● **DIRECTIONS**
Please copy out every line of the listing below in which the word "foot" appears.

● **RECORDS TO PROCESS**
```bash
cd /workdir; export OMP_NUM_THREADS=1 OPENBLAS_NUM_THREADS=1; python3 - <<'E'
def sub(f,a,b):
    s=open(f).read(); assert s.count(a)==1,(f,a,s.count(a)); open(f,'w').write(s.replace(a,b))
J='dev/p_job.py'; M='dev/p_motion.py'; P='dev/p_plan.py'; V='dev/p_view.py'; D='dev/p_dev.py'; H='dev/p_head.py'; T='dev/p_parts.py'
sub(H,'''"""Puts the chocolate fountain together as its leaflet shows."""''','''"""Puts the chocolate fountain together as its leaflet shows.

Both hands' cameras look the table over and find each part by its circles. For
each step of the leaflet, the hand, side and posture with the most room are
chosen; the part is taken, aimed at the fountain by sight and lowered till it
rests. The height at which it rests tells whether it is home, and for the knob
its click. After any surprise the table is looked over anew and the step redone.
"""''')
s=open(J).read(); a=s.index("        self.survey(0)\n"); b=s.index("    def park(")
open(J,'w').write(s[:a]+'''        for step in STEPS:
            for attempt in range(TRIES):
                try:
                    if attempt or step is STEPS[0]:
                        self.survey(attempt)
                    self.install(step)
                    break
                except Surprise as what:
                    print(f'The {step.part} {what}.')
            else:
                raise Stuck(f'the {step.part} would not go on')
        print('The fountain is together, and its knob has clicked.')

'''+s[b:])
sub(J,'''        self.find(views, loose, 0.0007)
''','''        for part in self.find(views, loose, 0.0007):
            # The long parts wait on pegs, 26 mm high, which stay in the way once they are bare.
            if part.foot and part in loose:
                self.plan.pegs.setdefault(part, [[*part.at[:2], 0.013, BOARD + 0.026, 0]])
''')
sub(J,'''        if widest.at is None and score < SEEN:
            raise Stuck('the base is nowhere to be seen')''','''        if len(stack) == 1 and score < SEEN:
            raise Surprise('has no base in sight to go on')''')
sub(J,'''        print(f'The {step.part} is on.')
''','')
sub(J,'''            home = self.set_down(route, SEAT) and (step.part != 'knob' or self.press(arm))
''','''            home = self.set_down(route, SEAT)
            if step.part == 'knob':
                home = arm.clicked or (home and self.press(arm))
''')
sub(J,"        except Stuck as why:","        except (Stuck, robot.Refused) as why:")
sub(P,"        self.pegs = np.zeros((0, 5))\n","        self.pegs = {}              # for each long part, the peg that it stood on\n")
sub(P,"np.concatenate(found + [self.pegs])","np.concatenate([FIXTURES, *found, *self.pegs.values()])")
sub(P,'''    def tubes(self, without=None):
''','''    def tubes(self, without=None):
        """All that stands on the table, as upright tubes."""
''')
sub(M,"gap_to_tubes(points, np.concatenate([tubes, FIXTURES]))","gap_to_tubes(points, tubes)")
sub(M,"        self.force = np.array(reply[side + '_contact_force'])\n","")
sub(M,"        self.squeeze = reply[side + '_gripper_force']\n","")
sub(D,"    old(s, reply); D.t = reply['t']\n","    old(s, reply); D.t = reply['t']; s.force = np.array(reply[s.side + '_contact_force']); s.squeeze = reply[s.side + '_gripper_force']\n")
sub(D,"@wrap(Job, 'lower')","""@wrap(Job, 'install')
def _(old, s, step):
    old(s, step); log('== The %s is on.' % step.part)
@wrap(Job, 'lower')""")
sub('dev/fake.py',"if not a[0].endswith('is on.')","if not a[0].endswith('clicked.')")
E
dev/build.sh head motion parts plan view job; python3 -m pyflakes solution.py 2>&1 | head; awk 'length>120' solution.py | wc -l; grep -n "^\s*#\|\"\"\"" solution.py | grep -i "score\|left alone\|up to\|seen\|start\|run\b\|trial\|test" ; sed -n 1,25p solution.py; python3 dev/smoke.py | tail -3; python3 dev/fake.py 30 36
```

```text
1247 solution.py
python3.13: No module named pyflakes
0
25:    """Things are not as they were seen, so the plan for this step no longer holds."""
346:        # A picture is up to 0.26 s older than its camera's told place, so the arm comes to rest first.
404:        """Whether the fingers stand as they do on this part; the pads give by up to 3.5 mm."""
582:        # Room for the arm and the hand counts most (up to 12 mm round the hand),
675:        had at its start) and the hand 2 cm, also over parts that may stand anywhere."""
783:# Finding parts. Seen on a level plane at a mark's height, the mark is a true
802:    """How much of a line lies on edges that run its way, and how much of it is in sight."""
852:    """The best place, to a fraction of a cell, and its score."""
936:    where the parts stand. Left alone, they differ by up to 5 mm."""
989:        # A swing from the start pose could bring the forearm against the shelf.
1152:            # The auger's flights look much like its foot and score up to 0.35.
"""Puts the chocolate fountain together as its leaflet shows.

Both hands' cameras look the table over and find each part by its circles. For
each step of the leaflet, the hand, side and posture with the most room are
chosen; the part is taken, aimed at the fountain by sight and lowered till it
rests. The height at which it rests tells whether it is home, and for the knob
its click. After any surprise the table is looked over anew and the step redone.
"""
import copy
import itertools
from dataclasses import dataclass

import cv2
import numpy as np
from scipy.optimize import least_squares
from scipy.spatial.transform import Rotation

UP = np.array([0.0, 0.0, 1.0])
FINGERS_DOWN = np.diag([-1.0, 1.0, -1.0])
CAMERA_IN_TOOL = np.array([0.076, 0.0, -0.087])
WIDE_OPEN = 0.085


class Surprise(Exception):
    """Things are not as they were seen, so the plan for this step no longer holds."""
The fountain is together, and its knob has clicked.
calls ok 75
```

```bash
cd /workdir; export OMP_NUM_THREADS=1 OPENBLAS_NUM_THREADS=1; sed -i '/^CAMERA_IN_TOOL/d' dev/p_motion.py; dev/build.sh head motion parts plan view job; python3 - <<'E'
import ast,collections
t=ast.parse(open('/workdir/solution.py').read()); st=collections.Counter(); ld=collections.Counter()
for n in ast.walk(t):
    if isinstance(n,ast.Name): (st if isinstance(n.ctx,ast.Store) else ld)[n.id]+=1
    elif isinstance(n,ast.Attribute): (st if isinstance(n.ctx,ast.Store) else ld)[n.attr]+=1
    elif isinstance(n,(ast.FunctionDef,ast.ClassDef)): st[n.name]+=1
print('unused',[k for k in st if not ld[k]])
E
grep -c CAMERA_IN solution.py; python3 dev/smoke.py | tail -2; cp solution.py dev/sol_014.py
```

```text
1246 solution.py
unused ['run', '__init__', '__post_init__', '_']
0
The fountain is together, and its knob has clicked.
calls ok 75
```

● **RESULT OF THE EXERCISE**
            if part.foot and part in loose:
1152:            # The auger's flights look much like its foot and score up to 0.35.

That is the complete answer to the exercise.